Supraorbital lateral-longitudinal fissure approach to the AcoA. (A) Midline and scalp incision; (B) To identify key holes and identify bone windows; (C) Exposing the beginning of the A1 segment of the anterior cerebral artery at the lateral orbit; (D) Exposing the whole process of the A1 segment of the anterior cerebral artery; (E) Separating the longitudinal fissure and exposing the A1 segment of the anterior cerebral artery; (F) Exposing the anterior communicating artery complex; (G) Exposing the beginning of the A1 segment of the anterior cerebral artery at the lateral orbit during a real surgery; (H) Exposing the whole process of the A1 segment of the anterior cerebral artery during a real surgery; (I) Raising the frontal lobe next to the midline, exposing and separating the olfactory bundle. (1) key hole; (2) temporalis muscle; (3) superior temporal line; (4) superficial temporal artery; (5) temporal lobe; (6) MCA; (7) beginning of the A1 segment of the ACA; (8) ICA; (9) oculomotor nerve; (10) optic nerve; (11) optic chiasma; (12) A1 segment of the ACA; (13) base of the frontal lobe; (14) anterior cistern of the optic chiasma; (15) recurrent artery; (16) A2 segment of the AcoA; (17) cerebral falx; (18) medial frontal lobe; (19) gyri rectus; (20) olfactory bundle; (21) anterior cranial fossa; (22) AcoA.

Figure 6

Longitudinal fissure pterion surgical approach. A patient with ruptured multiple intracranial aneurysms and hemorrhage (Hunt-Hess grade IV). (A) CTA revealed a left posterior communicating artery aneurysm and an AcoA aneurysm. Lateral view showed a posteriorly projecting AcoA aneurysm and the left A2 posterior to the right A2 (indicated by the red arrow).
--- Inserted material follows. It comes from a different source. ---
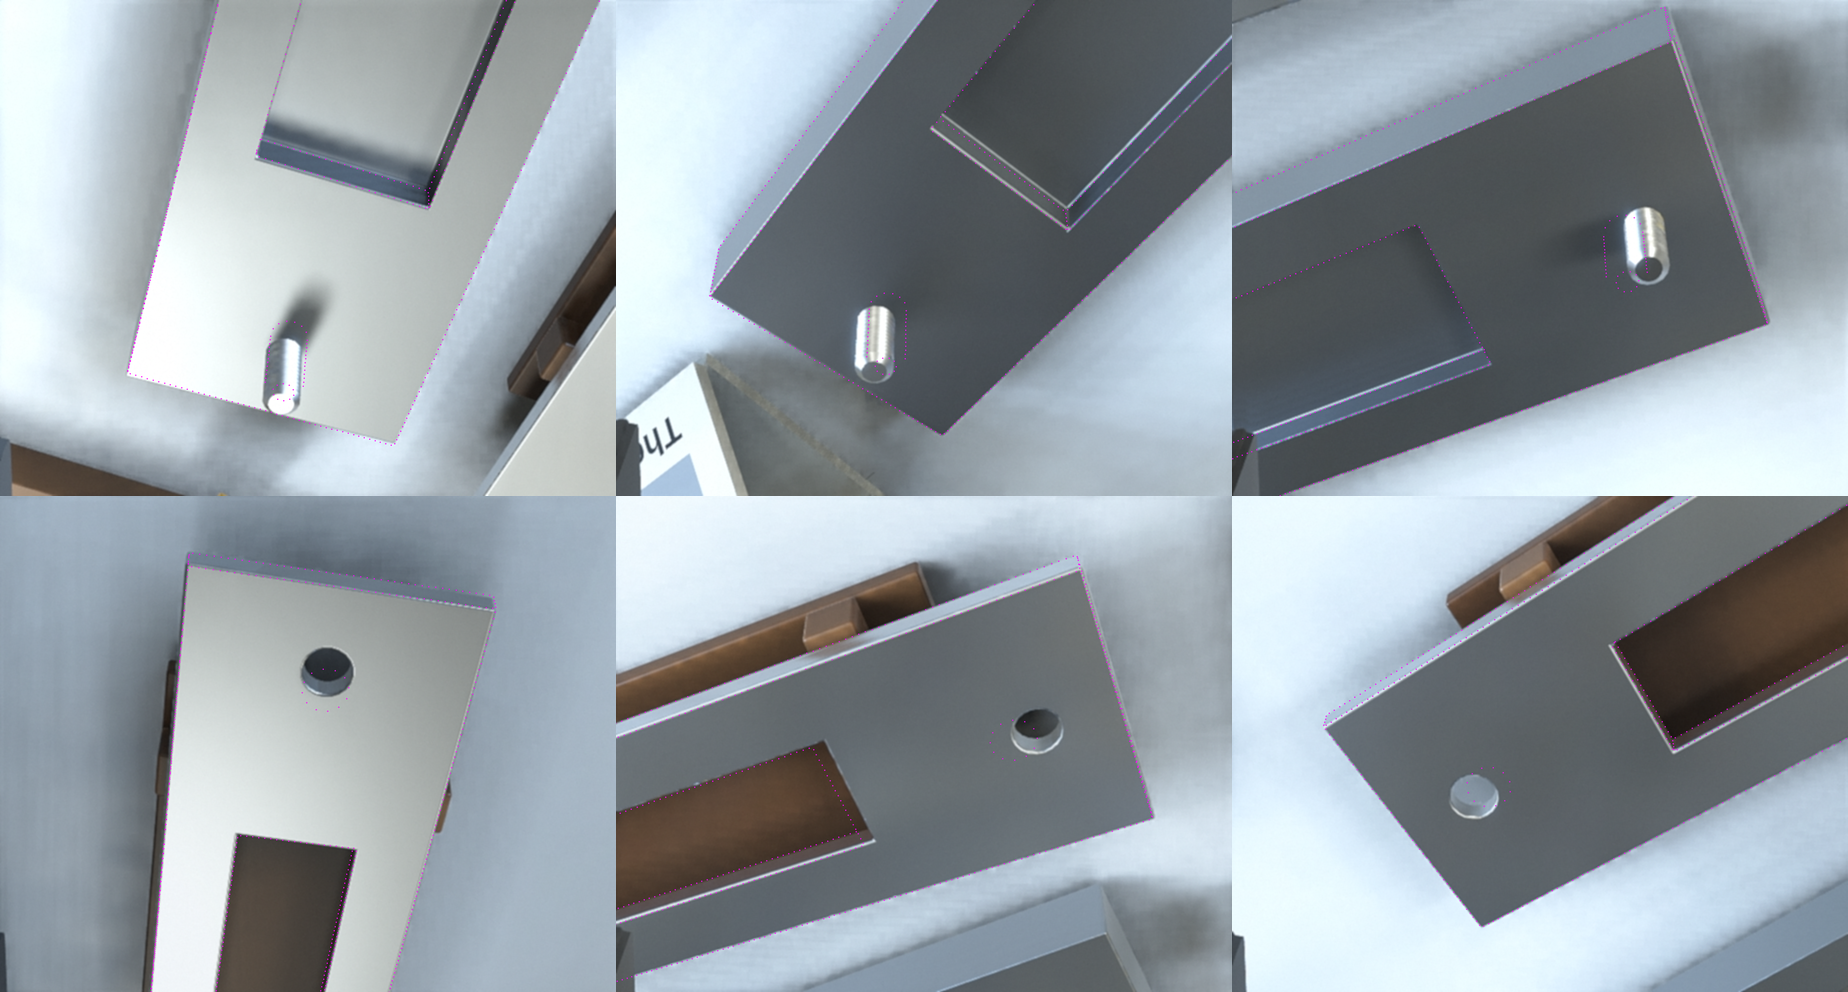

The left longitudinal fissure pterional approach was selected for surgery. (B) Surgical incision and patient positioning. (C) Postoperative three-dimensional CT reconstruction indicated the size and location of the surgical bone window. (D) Postoperative CTA revealed complete clipping of the AcoA aneurysm and the left posterior communicating artery aneurysm, with no remnants and good vessel protection.

Figure 7

Selection of the operative side based on the anteroposterior relationship of the bilateral A2. (A) DSA after spontaneous subarachnoid hemorrhage showed superiorly projecting microanterior communicating aneurysms, the left A2 located anterior to the right A2, and the left side as the closed side; the right side should be selected as the operative side; (B) CTA examination after spontaneous subarachnoid hemorrhage showed a superiorly projecting AcoA aneurysm, the left A2 posterior to the right A2, and the left side as the open side; the left side should be selected as the operative side.